Every driver wants to drive a car that behaves predictably from the moment the key is turned in the ignition. But sometimes it is at this moment that troubles happen with the car. One of the culprits for this event may be the relay in the starter.

Before checking the starter solenoid relay, it is advisable to make sure that the diagnosis is unambiguous. To do this, a superficial check of the participating elements in the vehicle starting system is carried out.

Diagnosis of engine starting problems

The driver must make sure that the problem is solely a relay malfunction. To do this, you can conduct a visual inspection of the electrical wiring and measure the battery charge. If this circuit and all parameters are normal, then with a high degree of probability the breakdown lies in the starter relay.

The absence of clicking sounds from the starter indicates that the solenoid relay is not working. If switching on/off is heard, then the fault is outside the relay.

First you need to try again by turning the key in the ignition. Silence of the motor in response to these actions will lead to disassembly of the starter. But, before disassembling the starter solenoid relay, it must be removed from the engine compartment.

How does a relay work?

Knowledge of the device always helps to understand the malfunctions of the mechanism, so let’s find out the principle of operation of the starter solenoid relay. The coil receives voltage from the car battery. Due to this, a magnetic field is formed that interacts with the armature, which rotates and tensions the spring. Due to its interaction with the bendex, the latter engages with the crankshaft flywheel gear.

Relay circuit

The closed contact elements block the supply of voltage to the winding, but the armature does not disengage due to the magnetic field. It returns only due to the retaining spring after the electrical supply to the coil is stopped. At this time, the bendex disengages from the flywheel.

Most likely malfunctions

Visual inspection of a faulty relay usually reveals burnt wiring at the contacts. Also, the contacts themselves become recessed (stick), and the coil windings may become insulated and burnt.

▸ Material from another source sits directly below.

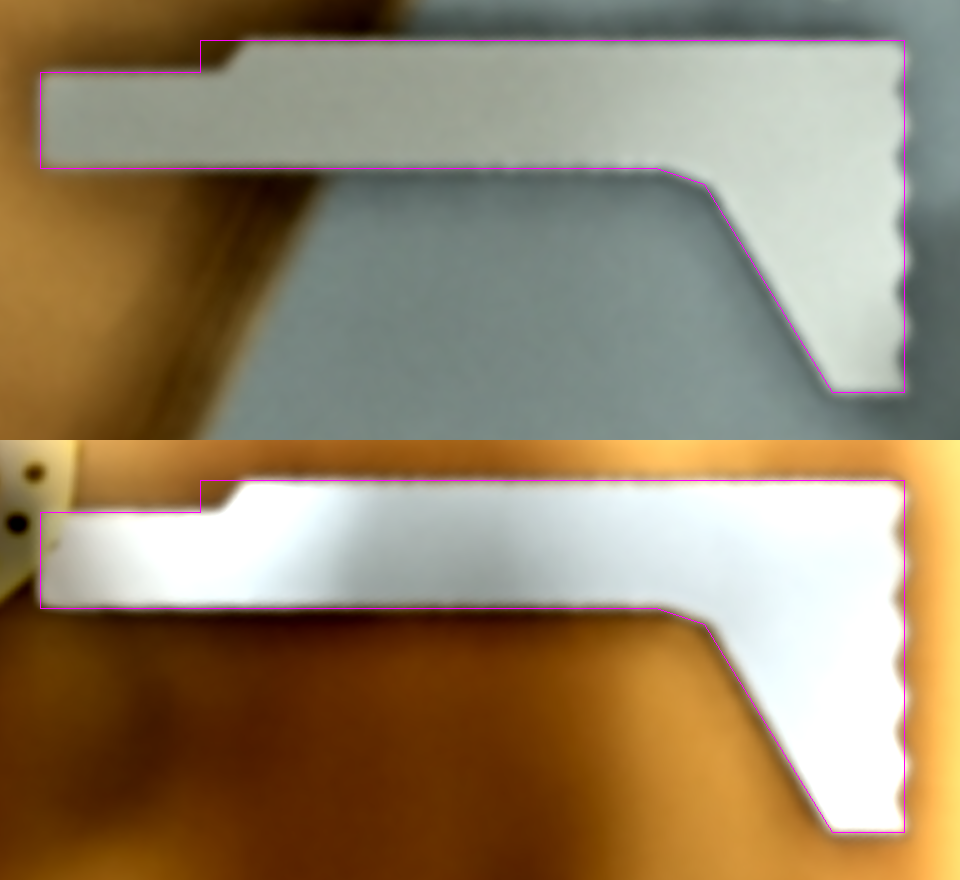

You can often focus on the following symptoms, after which you may need to repair the starter solenoid relay yourself:

  • the starter does not turn off after starting the engine;
  • a click may occur after turning the key on the starter, but the engine does not start further;
  • You can hear the starter idling after turning the key, but the engine is silent.

To repair the relay, you will need to disassemble this element. However, there are models that have a non-separable device; these only need to be replaced. This type of repair is the most common.

Relay replacement work

Any action, be it dismantling or checking the starter solenoid relay, must begin by disconnecting the power supply from the car battery. If this is not done, the possible consequences will be a short circuit and damage to all wiring. Such a replacement can be very expensive.

Repair kit

Before opening the case, it is necessary to clean carbon deposits and dirt from the surface so that they do not get inside the electrical device. Then you need to loosen the nut on the brush assembly and disconnect the contact from the bolt. Now you can loosen the tie rod and its bolts that hold the block to the mass. We take out the relay from the engine compartment.

Unscrew the nut at the end and reveal the internal contents. We take out the burnt out or non-working core, and install a new one in its place. We carry out the assembly in the reverse order and mount the part in the engine compartment. If everything was assembled correctly, the engine should start the first time.